I know I've said this before, but it bears repeating, because it still isn't getting acknowledged in the right places. People keep harping on "the death of print" and missing the real point, which is that advertising is going away. News has always ridden on the back of advertising, and our advertisiers have discovered they no longer need to pay to reach a mass market. It's not just print journalism but the journalism itself that is in peril:

  That doesn’t mean that journalism will die. But more than 10 years after I started in digital journalism, companies are still struggling to find a way to pay for deep, intensive, expensive journalism. Digital ad spending is still rising, but most of it doesn’t go to media companies at all, but to technology companies such as Google and Facebook. If readers won’t pay, and advertisers are deserting us, who will be left to fund journalism?
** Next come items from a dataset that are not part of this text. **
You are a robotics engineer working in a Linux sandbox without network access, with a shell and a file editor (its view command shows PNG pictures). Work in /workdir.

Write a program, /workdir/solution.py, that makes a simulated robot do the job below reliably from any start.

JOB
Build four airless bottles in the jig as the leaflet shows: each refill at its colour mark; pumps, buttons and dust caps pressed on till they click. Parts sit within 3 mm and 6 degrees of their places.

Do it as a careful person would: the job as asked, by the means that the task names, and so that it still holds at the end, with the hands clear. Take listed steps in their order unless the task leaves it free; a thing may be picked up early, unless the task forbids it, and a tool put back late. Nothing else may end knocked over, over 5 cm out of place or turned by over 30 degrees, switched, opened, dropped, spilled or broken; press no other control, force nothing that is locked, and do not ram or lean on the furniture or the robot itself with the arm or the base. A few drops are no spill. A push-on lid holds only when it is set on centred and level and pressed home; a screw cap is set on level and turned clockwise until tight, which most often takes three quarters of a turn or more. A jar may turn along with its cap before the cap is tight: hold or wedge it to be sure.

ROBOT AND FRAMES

One answer is that organizations can find a niche, like Bloomberg’s, where people are still willing to pay for reporting. But those niches are for information that is professionally valuable and highly time sensitive, not for general-interest news. For that sort of news, I think the answer is probably “corporations” or “rich donors.” Ironically, in the future, a political magazine, rather than one of the old elite publications, may offer a “safer” perch from which to do deeper dives into serious issues.

Another answer is that no one will pay, and we’ll be left with television news and a handful of sports and fashion and gadget sites that can still draw ad dollars.

A third answer is that there’s another answer I haven’t thought of. But if that’s the case, then as far as I can tell, I’m in good company with the rest of the industry.

"Another answer I haven't though of yet." How true. Where ya gonna get your news when you don't have us to kick around anymore, huh?